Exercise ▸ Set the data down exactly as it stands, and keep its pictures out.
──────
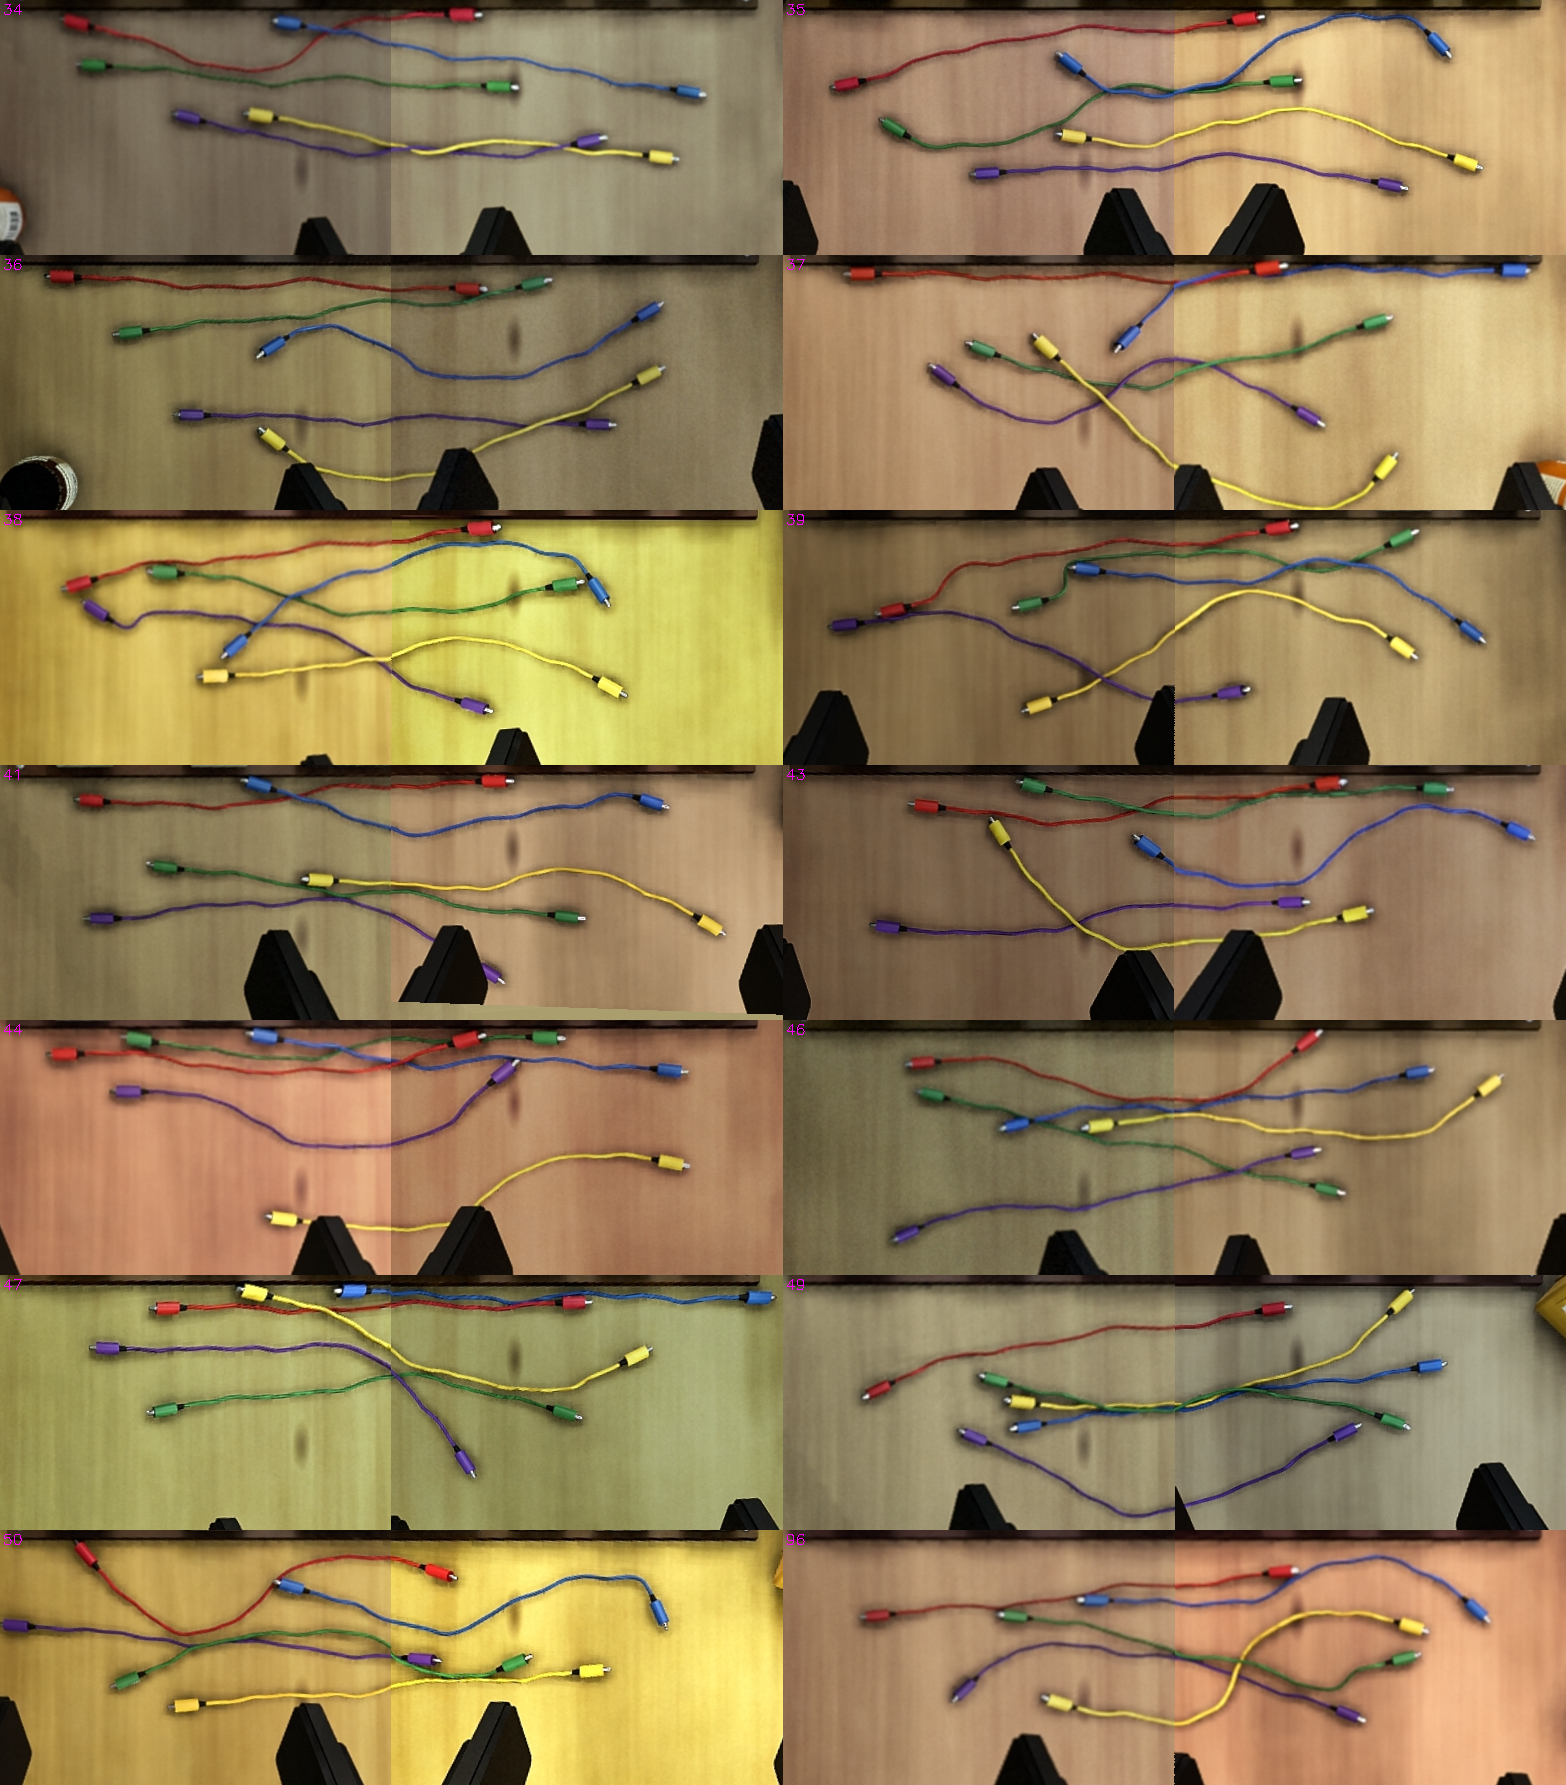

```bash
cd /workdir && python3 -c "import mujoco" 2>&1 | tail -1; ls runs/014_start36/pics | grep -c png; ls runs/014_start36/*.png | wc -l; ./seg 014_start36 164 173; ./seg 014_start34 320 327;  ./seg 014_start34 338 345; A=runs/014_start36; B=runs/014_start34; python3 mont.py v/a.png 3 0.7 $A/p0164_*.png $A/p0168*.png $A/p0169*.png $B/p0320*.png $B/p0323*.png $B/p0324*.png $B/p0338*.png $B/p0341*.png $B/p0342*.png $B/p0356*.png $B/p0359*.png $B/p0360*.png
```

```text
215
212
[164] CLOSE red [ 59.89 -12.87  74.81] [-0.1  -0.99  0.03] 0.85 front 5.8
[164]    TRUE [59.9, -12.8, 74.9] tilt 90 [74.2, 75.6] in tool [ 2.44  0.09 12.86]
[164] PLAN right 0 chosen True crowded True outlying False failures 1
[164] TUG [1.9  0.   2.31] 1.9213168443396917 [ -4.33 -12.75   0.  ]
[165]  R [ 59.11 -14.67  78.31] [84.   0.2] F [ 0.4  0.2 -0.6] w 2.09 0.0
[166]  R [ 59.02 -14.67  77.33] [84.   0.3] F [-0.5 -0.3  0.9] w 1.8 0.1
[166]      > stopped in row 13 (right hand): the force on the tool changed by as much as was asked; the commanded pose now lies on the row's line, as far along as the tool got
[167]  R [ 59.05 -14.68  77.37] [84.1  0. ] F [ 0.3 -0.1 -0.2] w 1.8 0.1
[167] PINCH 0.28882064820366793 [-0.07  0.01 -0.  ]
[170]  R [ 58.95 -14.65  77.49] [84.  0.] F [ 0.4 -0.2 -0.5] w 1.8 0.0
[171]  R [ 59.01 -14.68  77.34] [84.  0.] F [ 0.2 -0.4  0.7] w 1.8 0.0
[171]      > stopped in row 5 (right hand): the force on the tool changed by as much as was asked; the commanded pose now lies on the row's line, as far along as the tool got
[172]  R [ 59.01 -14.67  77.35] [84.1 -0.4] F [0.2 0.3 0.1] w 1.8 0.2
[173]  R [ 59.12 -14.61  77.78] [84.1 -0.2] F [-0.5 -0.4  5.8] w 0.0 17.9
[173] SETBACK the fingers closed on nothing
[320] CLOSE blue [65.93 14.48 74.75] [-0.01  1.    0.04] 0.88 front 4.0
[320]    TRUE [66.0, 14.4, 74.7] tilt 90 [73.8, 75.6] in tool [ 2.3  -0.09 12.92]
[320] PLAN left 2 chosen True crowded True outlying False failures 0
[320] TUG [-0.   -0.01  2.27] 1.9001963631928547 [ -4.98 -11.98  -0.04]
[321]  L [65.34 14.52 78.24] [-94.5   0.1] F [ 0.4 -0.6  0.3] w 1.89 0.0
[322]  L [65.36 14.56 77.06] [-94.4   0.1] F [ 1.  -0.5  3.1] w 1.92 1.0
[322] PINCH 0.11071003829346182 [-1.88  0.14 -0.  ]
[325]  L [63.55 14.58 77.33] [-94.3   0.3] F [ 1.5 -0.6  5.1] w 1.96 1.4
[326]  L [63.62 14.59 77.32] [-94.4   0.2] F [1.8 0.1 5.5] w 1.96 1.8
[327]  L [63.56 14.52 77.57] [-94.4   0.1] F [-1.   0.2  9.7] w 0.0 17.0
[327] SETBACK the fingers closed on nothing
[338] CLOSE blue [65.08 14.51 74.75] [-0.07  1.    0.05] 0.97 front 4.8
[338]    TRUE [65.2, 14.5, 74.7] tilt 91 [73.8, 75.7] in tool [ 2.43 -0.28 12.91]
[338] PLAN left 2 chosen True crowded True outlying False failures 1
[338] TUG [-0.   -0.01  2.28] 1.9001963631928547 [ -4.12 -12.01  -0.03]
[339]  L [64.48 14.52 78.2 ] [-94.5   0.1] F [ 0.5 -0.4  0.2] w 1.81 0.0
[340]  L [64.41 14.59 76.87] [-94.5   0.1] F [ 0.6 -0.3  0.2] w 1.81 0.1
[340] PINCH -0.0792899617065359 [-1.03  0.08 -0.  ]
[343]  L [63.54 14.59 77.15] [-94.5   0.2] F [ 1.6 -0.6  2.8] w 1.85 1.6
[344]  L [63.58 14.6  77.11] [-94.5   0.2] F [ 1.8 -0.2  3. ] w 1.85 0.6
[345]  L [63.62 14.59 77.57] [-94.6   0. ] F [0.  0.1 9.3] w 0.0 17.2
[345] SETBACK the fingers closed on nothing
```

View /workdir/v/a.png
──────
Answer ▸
```bash
cd /workdir && python3 -c "import mujoco" 2>&1 | tail -1; ls runs/014_start36/pics | grep -c png; ls runs/014_start36/*.png | wc -l; ./seg 014_start36 164 173; ./seg 014_start34 320 327;  ./seg 014_start34 338 345; A=runs/014_start36; B=runs/014_start34; python3 mont.py v/a.png 3 0.7 $A/p0164_*.png $A/p0168*.png $A/p0169*.png $B/p0320*.png $B/p0323*.png $B/p0324*.png $B/p0338*.png $B/p0341*.png $B/p0342*.png $B/p0356*.png $B/p0359*.png $B/p0360*.png
```

```text
215
212
[164] CLOSE red [ 59.89 -12.87  74.81] [-0.1  -0.99  0.03] 0.85 front 5.8
[164]    TRUE [59.9, -12.8, 74.9] tilt 90 [74.2, 75.6] in tool [ 2.44  0.09 12.86]
[164] PLAN right 0 chosen True crowded True outlying False failures 1
[164] TUG [1.9  0.   2.31] 1.9213168443396917 [ -4.33 -12.75   0.  ]
[165]  R [ 59.11 -14.67  78.31] [84.   0.2] F [ 0.4  0.2 -0.6] w 2.09 0.0
[166]  R [ 59.02 -14.67  77.33] [84.   0.3] F [-0.5 -0.3  0.9] w 1.8 0.1
[166]      > stopped in row 13 (right hand): the force on the tool changed by as much as was asked; the commanded pose now lies on the row's line, as far along as the tool got
[167]  R [ 59.05 -14.68  77.37] [84.1  0. ] F [ 0.3 -0.1 -0.2] w 1.8 0.1
[167] PINCH 0.28882064820366793 [-0.07  0.01 -0.  ]
[170]  R [ 58.95 -14.65  77.49] [84.  0.] F [ 0.4 -0.2 -0.5] w 1.8 0.0
[171]  R [ 59.01 -14.68  77.34] [84.  0.] F [ 0.2 -0.4  0.7] w 1.8 0.0
[171]      > stopped in row 5 (right hand): the force on the tool changed by as much as was asked; the commanded pose now lies on the row's line, as far along as the tool got
[172]  R [ 59.01 -14.67  77.35] [84.1 -0.4] F [0.2 0.3 0.1] w 1.8 0.2
[173]  R [ 59.12 -14.61  77.78] [84.1 -0.2] F [-0.5 -0.4  5.8] w 0.0 17.9
[173] SETBACK the fingers closed on nothing
[320] CLOSE blue [65.93 14.48 74.75] [-0.01  1.    0.04] 0.88 front 4.0
[320]    TRUE [66.0, 14.4, 74.7] tilt 90 [73.8, 75.6] in tool [ 2.3  -0.09 12.92]
[320] PLAN left 2 chosen True crowded True outlying False failures 0
[320] TUG [-0.   -0.01  2.27] 1.9001963631928547 [ -4.98 -11.98  -0.04]
[321]  L [65.34 14.52 78.24] [-94.5   0.1] F [ 0.4 -0.6  0.3] w 1.89 0.0
[322]  L [65.36 14.56 77.06] [-94.4   0.1] F [ 1.  -0.5  3.1] w 1.92 1.0
[322] PINCH 0.11071003829346182 [-1.88  0.14 -0.  ]
[325]  L [63.55 14.58 77.33] [-94.3   0.3] F [ 1.5 -0.6  5.1] w 1.96 1.4
[326]  L [63.62 14.59 77.32] [-94.4   0.2] F [1.8 0.1 5.5] w 1.96 1.8
[327]  L [63.56 14.52 77.57] [-94.4   0.1] F [-1.   0.2  9.7] w 0.0 17.0
[327] SETBACK the fingers closed on nothing
[338] CLOSE blue [65.08 14.51 74.75] [-0.07  1.    0.05] 0.97 front 4.8
[338]    TRUE [65.2, 14.5, 74.7] tilt 91 [73.8, 75.7] in tool [ 2.43 -0.28 12.91]
[338] PLAN left 2 chosen True crowded True outlying False failures 1
[338] TUG [-0.   -0.01  2.28] 1.9001963631928547 [ -4.12 -12.01  -0.03]
[339]  L [64.48 14.52 78.2 ] [-94.5   0.1] F [ 0.5 -0.4  0.2] w 1.81 0.0
[340]  L [64.41 14.59 76.87] [-94.5   0.1] F [ 0.6 -0.3  0.2] w 1.81 0.1
[340] PINCH -0.0792899617065359 [-1.03  0.08 -0.  ]
[343]  L [63.54 14.59 77.15] [-94.5   0.2] F [ 1.6 -0.6  2.8] w 1.85 1.6
[344]  L [63.58 14.6  77.11] [-94.5   0.2] F [ 1.8 -0.2  3. ] w 1.85 0.6
[345]  L [63.62 14.59 77.57] [-94.6   0. ] F [0.  0.1 9.3] w 0.0 17.2
[345] SETBACK the fingers closed on nothing
```

View /workdir/v/a.png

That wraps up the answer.